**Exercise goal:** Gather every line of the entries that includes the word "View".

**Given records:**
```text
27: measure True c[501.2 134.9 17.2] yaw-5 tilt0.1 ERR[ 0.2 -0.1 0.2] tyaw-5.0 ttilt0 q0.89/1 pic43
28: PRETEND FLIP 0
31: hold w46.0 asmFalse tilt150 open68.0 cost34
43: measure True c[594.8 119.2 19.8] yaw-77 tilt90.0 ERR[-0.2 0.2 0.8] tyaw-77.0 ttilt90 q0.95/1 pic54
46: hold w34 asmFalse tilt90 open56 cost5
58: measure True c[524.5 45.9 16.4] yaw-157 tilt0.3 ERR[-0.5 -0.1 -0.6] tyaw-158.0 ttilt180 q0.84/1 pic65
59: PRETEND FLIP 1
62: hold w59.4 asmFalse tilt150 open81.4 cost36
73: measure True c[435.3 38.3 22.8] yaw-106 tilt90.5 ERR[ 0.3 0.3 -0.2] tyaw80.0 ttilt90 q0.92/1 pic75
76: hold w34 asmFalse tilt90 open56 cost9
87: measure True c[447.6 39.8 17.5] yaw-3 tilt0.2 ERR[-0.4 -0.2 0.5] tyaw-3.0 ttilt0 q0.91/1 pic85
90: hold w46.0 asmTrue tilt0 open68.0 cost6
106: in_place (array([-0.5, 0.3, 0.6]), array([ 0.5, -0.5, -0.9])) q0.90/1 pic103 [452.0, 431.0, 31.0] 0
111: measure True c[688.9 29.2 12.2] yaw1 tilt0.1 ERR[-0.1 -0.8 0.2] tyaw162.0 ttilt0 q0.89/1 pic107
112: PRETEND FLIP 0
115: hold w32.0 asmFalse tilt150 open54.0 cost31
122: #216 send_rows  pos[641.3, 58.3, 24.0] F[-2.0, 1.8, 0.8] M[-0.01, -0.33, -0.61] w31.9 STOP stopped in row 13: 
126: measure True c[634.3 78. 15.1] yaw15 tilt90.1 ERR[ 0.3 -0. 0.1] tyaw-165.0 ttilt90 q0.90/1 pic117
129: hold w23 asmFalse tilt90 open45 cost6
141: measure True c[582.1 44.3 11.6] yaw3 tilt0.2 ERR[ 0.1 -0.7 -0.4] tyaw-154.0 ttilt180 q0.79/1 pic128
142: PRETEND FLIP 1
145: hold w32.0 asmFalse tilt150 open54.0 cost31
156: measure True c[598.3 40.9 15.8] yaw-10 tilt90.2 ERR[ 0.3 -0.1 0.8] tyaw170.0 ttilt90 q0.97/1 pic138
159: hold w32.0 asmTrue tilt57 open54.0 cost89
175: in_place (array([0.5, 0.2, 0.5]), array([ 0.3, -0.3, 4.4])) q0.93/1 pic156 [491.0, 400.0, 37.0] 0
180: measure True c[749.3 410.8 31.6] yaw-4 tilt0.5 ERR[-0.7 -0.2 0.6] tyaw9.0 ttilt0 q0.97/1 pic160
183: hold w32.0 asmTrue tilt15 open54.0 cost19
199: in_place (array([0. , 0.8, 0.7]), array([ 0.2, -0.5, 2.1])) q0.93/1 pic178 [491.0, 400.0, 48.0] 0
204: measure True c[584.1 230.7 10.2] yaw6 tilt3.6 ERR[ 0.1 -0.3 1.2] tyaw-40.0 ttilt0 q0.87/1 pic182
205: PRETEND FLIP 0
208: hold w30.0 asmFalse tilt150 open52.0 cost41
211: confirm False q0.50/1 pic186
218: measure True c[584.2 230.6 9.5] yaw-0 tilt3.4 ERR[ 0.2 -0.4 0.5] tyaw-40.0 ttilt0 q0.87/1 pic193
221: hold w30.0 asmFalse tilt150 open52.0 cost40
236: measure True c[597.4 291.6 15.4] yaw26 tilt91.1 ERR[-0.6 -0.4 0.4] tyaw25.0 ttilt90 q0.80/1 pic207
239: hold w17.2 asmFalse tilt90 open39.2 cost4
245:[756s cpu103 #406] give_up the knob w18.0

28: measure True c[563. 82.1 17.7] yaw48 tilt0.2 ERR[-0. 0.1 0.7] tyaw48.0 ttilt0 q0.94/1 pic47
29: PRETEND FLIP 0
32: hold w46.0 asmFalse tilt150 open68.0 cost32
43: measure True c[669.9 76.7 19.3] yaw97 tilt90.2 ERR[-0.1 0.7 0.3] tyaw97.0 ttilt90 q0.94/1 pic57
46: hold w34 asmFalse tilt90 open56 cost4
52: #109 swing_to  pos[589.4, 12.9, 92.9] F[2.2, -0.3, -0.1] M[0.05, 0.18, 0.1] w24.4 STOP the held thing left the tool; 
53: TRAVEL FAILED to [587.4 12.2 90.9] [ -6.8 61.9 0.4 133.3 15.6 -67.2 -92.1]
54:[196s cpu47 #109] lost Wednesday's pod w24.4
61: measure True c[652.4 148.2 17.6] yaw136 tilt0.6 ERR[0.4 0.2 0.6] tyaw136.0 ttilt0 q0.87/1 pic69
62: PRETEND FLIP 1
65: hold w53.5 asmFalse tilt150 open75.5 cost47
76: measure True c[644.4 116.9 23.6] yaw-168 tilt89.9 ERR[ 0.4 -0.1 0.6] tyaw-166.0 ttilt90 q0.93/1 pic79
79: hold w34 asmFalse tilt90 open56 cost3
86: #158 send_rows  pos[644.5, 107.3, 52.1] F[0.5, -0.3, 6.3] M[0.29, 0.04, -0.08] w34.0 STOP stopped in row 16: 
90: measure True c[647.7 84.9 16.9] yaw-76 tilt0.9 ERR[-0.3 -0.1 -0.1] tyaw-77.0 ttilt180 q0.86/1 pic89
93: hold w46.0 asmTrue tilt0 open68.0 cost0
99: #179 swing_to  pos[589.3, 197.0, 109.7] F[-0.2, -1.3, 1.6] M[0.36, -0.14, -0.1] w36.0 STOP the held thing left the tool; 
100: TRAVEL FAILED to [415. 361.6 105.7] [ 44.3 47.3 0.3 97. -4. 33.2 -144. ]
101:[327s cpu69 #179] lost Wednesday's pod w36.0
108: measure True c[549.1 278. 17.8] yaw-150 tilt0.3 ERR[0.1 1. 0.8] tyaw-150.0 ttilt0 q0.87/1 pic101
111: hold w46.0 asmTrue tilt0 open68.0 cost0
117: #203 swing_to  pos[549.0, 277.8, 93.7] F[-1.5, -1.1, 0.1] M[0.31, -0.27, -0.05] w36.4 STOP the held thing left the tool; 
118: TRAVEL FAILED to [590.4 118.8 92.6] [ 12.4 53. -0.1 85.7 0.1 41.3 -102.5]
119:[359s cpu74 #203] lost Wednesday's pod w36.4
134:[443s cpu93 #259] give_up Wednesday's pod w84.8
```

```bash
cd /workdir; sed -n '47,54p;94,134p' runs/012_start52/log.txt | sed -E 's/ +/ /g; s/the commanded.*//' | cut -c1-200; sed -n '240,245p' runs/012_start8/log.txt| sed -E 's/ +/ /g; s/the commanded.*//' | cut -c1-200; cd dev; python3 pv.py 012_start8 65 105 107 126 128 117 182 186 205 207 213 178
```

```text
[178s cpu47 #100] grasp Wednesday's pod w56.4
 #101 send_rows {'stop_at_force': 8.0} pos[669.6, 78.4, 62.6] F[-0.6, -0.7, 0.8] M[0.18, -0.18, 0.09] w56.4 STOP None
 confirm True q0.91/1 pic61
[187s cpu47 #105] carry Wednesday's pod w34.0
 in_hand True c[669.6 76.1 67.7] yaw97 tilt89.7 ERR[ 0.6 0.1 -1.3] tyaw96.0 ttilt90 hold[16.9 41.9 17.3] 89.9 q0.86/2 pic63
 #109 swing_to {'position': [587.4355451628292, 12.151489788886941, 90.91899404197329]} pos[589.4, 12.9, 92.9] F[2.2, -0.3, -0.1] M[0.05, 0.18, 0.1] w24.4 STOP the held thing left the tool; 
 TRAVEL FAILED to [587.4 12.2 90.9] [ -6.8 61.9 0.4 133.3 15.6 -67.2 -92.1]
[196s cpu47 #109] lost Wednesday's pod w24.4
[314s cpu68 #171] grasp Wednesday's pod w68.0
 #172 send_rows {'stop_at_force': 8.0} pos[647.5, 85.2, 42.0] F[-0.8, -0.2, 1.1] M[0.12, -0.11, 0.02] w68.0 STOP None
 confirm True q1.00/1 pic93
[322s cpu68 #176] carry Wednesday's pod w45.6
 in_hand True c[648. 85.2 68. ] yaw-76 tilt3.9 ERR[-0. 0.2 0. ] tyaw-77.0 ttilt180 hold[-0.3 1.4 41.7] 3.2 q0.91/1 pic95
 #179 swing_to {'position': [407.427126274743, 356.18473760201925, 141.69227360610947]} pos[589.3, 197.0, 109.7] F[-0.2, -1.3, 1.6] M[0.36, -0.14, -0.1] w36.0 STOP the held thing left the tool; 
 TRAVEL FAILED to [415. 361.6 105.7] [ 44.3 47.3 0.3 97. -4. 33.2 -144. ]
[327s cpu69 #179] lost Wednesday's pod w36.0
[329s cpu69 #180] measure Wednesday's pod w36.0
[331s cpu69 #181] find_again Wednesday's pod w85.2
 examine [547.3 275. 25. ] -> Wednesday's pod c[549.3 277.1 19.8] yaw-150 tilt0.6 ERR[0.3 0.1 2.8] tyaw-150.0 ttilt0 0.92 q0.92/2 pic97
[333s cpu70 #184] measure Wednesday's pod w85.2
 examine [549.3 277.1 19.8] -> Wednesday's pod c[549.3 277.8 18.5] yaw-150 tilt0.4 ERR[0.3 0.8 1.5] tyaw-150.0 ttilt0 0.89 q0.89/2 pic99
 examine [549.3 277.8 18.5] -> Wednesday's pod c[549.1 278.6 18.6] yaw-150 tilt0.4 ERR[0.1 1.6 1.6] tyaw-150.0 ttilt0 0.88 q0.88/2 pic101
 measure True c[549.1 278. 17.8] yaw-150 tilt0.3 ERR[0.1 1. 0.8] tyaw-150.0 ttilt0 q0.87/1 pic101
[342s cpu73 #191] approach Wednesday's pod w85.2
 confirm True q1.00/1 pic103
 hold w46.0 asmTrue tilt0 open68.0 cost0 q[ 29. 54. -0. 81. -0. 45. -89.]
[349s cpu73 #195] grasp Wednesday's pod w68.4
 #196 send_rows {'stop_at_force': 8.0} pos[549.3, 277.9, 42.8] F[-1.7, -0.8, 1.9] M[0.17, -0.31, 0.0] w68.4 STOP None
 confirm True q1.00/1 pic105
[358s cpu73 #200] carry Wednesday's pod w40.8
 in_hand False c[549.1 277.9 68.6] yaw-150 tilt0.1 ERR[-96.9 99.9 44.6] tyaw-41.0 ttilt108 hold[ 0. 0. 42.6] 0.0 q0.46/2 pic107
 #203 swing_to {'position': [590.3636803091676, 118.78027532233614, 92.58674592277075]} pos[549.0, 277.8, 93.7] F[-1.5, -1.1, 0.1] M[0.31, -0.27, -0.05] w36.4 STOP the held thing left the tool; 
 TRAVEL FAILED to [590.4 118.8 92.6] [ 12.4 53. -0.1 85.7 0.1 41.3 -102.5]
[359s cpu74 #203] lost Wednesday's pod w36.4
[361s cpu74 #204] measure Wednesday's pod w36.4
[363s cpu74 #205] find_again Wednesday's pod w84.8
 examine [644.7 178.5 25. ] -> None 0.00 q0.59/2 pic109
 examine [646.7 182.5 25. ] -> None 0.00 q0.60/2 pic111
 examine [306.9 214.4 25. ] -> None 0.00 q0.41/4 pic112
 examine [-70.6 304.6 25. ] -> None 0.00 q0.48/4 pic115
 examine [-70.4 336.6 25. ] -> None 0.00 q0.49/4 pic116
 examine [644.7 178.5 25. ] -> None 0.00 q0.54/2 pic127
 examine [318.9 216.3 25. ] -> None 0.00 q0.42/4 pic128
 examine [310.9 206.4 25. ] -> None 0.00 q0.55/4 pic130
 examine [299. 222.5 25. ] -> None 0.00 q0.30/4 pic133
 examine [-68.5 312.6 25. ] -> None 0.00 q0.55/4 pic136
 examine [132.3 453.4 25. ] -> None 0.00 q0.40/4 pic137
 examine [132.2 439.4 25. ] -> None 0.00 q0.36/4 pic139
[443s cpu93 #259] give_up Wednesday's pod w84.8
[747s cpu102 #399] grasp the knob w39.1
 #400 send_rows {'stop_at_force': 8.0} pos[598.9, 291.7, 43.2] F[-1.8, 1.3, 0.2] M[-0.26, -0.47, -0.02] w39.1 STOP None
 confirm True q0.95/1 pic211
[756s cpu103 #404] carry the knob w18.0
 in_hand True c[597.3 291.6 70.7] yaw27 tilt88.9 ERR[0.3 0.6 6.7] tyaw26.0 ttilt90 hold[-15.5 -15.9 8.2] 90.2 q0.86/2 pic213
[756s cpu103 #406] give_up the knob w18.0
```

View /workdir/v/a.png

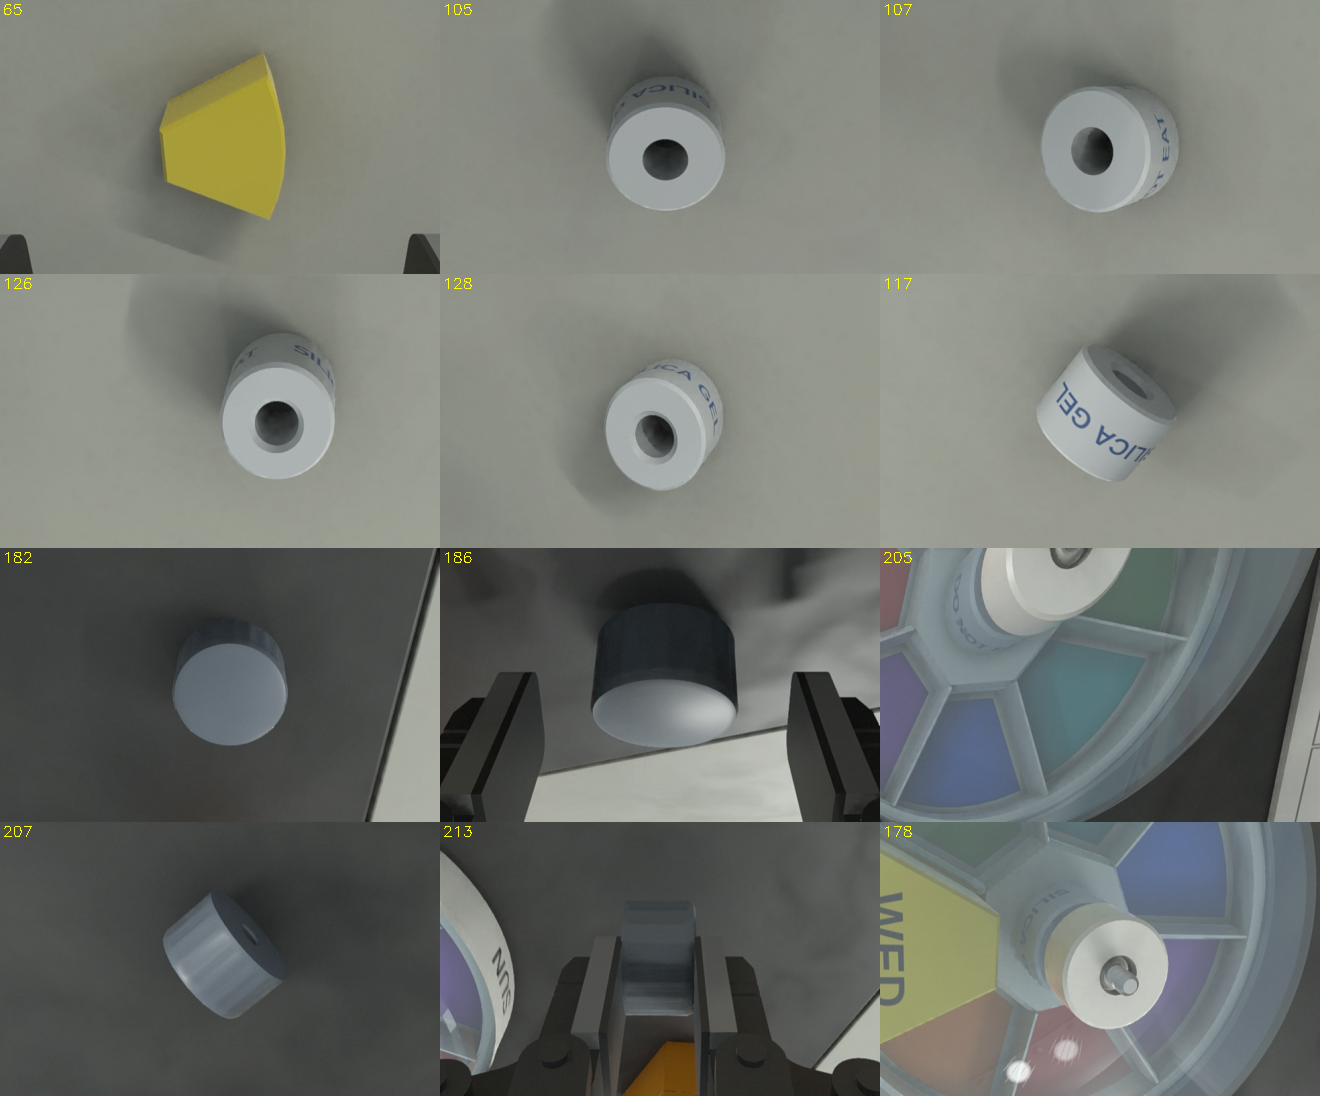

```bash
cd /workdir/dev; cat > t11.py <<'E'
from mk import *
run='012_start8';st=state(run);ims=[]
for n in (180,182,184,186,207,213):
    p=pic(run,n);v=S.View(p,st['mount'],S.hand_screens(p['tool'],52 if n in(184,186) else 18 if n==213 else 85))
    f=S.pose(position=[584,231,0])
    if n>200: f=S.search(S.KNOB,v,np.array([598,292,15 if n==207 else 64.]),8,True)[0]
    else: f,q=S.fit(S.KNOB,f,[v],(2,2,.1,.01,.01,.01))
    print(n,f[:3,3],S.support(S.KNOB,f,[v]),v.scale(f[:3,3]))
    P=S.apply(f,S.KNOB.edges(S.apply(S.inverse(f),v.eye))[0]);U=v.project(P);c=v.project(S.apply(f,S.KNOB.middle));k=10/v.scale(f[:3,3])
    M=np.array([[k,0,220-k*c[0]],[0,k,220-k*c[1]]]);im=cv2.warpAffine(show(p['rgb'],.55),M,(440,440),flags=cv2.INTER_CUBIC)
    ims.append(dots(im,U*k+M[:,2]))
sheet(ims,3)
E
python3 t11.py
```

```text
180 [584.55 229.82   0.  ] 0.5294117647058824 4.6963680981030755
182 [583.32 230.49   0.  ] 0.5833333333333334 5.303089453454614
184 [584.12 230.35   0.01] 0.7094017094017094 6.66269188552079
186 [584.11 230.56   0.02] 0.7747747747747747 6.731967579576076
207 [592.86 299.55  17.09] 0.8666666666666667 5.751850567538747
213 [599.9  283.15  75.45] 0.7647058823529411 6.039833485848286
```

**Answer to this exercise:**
View /workdir/v/a.png
    p=pic(run,n);v=S.View(p,st['mount'],S.hand_screens(p['tool'],52 if n in(184,186) else 18 if n==213 else 85))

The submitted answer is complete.